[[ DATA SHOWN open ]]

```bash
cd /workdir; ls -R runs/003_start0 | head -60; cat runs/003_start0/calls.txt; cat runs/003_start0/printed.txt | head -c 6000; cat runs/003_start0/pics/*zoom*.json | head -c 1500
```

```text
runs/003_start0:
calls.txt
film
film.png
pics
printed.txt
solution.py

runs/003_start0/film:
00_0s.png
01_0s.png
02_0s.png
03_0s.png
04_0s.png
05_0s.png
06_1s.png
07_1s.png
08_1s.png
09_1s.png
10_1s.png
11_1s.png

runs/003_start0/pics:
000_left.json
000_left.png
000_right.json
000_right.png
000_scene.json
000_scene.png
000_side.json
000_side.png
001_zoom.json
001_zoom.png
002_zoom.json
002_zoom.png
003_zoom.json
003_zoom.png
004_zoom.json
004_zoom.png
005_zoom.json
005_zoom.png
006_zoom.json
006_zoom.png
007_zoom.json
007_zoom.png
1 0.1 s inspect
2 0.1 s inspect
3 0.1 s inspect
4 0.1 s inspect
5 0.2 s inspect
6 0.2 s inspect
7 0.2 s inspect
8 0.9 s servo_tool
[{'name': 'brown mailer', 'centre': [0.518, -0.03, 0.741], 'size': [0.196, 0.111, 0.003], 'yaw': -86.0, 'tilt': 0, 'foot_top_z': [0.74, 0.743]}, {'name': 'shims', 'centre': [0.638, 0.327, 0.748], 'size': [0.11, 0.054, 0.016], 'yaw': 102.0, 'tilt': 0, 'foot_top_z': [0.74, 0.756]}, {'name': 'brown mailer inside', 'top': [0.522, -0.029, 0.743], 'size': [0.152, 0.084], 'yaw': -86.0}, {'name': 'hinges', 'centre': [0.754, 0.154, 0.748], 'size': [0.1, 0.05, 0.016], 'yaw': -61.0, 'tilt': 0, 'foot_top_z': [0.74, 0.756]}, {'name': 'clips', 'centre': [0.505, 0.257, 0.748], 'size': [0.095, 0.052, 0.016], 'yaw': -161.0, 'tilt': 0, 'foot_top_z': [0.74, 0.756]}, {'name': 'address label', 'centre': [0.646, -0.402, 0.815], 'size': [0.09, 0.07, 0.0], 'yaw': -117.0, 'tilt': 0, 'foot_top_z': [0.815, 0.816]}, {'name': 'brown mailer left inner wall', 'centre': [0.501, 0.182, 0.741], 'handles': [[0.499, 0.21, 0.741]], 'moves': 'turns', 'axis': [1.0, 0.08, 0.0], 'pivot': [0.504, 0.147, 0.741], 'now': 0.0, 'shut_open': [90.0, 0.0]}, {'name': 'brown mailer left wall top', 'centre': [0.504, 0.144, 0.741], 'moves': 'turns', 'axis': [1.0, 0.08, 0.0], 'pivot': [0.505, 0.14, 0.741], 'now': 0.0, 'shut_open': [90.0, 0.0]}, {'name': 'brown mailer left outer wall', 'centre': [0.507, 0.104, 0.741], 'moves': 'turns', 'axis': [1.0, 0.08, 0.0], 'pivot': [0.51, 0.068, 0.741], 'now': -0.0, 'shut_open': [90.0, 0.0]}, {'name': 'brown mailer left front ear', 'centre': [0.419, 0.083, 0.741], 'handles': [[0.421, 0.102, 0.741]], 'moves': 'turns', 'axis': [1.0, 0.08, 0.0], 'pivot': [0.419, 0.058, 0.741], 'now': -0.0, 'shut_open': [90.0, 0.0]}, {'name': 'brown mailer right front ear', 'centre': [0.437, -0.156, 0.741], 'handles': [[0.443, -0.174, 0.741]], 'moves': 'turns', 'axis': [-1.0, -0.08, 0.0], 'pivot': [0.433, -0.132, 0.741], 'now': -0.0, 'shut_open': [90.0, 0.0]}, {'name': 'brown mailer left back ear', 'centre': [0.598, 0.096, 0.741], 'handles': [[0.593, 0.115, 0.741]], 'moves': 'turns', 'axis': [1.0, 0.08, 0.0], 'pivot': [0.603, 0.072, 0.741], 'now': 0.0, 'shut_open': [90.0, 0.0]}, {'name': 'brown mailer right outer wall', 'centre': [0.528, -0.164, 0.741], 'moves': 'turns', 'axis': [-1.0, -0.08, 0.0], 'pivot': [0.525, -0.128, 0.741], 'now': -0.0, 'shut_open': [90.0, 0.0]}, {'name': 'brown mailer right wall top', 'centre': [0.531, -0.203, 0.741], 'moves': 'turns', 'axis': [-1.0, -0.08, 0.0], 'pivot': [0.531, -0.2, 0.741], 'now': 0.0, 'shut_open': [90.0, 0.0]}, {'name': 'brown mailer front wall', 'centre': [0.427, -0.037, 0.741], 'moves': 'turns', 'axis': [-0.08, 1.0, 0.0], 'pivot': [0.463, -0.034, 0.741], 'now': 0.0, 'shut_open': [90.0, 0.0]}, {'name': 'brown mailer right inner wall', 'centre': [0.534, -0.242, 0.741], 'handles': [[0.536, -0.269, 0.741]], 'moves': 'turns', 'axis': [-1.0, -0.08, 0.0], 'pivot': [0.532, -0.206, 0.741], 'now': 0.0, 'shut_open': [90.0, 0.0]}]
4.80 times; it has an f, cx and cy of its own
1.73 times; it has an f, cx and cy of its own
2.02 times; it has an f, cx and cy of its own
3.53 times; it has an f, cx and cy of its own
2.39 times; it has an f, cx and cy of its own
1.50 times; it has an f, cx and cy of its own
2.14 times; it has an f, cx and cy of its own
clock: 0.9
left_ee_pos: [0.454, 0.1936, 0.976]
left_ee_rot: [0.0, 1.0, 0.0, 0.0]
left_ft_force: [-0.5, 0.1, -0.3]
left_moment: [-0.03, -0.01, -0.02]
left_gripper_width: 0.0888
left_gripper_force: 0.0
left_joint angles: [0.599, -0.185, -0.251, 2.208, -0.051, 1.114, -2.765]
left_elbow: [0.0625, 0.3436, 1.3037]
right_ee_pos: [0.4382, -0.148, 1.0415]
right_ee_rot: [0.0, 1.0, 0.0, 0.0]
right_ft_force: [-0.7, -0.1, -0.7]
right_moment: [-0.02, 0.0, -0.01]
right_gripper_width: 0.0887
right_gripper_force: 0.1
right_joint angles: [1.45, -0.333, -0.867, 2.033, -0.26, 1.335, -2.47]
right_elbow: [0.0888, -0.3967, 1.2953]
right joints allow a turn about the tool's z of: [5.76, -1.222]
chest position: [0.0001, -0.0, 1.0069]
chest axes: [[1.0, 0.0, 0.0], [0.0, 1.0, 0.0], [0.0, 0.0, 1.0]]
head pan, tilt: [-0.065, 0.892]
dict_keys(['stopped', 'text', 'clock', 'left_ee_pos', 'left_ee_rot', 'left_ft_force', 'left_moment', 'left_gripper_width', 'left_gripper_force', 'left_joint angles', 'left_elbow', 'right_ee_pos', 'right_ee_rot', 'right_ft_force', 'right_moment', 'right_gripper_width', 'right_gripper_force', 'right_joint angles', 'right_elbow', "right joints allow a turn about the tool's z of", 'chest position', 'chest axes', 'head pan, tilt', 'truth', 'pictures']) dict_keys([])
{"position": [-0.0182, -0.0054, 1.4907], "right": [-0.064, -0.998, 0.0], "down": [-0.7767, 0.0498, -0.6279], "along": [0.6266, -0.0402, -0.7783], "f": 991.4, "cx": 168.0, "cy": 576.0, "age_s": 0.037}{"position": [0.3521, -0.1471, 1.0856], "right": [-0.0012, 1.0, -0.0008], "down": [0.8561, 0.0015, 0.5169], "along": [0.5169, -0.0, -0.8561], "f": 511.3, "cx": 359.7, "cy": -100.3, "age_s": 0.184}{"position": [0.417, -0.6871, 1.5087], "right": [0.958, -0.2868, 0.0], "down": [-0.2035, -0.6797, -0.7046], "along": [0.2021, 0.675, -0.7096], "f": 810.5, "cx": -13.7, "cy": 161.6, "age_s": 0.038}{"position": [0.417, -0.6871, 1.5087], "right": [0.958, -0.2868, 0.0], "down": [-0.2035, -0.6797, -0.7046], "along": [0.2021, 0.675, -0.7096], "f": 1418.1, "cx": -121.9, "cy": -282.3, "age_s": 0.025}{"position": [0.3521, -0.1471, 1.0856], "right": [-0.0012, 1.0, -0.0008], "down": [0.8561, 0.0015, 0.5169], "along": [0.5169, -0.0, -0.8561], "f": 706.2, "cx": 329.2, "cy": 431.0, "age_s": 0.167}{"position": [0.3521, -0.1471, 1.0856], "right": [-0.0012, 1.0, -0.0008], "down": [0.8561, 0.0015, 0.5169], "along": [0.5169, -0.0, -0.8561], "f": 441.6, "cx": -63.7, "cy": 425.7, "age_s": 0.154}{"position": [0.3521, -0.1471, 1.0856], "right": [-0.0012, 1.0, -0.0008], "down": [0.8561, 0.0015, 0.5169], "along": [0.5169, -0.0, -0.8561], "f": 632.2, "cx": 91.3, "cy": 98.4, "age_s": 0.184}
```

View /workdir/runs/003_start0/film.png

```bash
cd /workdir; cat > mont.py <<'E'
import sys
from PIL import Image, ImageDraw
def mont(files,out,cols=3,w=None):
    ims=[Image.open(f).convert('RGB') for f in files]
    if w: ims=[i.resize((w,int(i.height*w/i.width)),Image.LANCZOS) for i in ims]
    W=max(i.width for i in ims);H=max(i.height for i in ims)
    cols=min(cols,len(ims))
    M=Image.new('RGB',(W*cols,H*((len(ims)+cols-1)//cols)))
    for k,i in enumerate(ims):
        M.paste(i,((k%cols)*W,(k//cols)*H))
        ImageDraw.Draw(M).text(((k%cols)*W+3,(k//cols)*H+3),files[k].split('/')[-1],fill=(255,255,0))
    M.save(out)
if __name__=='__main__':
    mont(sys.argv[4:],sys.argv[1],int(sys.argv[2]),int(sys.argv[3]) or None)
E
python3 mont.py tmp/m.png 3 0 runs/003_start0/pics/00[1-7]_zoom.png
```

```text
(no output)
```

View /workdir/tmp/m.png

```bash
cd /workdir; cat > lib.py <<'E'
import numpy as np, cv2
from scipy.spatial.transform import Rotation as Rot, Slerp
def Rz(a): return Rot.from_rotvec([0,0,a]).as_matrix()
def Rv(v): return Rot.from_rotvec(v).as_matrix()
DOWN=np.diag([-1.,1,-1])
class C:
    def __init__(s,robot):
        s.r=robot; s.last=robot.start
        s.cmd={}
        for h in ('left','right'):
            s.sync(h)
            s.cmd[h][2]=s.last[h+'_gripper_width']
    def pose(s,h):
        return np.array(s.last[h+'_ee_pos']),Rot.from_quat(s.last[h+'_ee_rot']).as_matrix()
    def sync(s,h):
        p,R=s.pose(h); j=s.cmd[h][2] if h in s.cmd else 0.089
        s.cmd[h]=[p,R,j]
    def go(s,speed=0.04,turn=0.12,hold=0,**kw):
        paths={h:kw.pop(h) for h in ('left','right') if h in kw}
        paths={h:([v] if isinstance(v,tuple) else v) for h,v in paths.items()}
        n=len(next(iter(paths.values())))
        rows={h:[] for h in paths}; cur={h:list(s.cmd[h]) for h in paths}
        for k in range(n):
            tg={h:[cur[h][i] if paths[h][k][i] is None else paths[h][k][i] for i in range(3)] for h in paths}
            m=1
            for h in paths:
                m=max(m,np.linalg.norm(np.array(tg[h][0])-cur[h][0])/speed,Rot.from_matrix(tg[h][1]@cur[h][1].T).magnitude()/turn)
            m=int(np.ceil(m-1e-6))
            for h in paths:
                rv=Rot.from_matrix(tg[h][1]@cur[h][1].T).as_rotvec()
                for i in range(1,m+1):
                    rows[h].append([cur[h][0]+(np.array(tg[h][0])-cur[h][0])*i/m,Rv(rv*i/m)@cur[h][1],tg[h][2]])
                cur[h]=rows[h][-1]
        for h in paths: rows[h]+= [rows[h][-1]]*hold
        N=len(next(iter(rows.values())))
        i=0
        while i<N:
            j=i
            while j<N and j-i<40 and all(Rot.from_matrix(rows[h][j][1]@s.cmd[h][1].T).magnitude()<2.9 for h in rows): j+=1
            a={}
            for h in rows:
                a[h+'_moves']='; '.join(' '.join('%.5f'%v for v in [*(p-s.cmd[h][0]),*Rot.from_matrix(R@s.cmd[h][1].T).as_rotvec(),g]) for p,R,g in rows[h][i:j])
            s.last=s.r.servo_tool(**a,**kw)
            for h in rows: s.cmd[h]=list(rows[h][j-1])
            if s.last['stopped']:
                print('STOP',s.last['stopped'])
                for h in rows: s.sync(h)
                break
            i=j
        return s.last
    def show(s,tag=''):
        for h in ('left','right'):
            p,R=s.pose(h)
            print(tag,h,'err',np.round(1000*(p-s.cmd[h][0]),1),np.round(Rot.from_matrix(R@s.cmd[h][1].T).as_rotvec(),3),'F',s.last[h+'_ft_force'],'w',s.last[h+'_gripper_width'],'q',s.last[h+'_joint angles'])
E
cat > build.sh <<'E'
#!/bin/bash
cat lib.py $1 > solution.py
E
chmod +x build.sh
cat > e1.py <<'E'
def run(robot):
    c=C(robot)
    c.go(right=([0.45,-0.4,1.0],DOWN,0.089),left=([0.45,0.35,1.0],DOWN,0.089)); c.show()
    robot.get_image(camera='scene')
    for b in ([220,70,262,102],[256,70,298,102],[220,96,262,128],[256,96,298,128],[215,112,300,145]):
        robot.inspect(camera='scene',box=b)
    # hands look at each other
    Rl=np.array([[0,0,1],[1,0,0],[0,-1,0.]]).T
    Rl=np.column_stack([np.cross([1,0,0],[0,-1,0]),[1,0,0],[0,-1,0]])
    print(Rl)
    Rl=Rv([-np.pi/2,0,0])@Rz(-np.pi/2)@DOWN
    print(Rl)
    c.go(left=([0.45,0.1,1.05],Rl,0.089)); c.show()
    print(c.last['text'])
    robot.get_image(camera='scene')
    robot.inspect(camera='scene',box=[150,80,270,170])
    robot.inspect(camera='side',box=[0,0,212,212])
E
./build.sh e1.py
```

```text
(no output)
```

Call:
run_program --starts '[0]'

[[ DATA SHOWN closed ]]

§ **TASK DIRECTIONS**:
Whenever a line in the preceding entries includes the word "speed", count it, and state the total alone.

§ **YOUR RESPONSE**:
2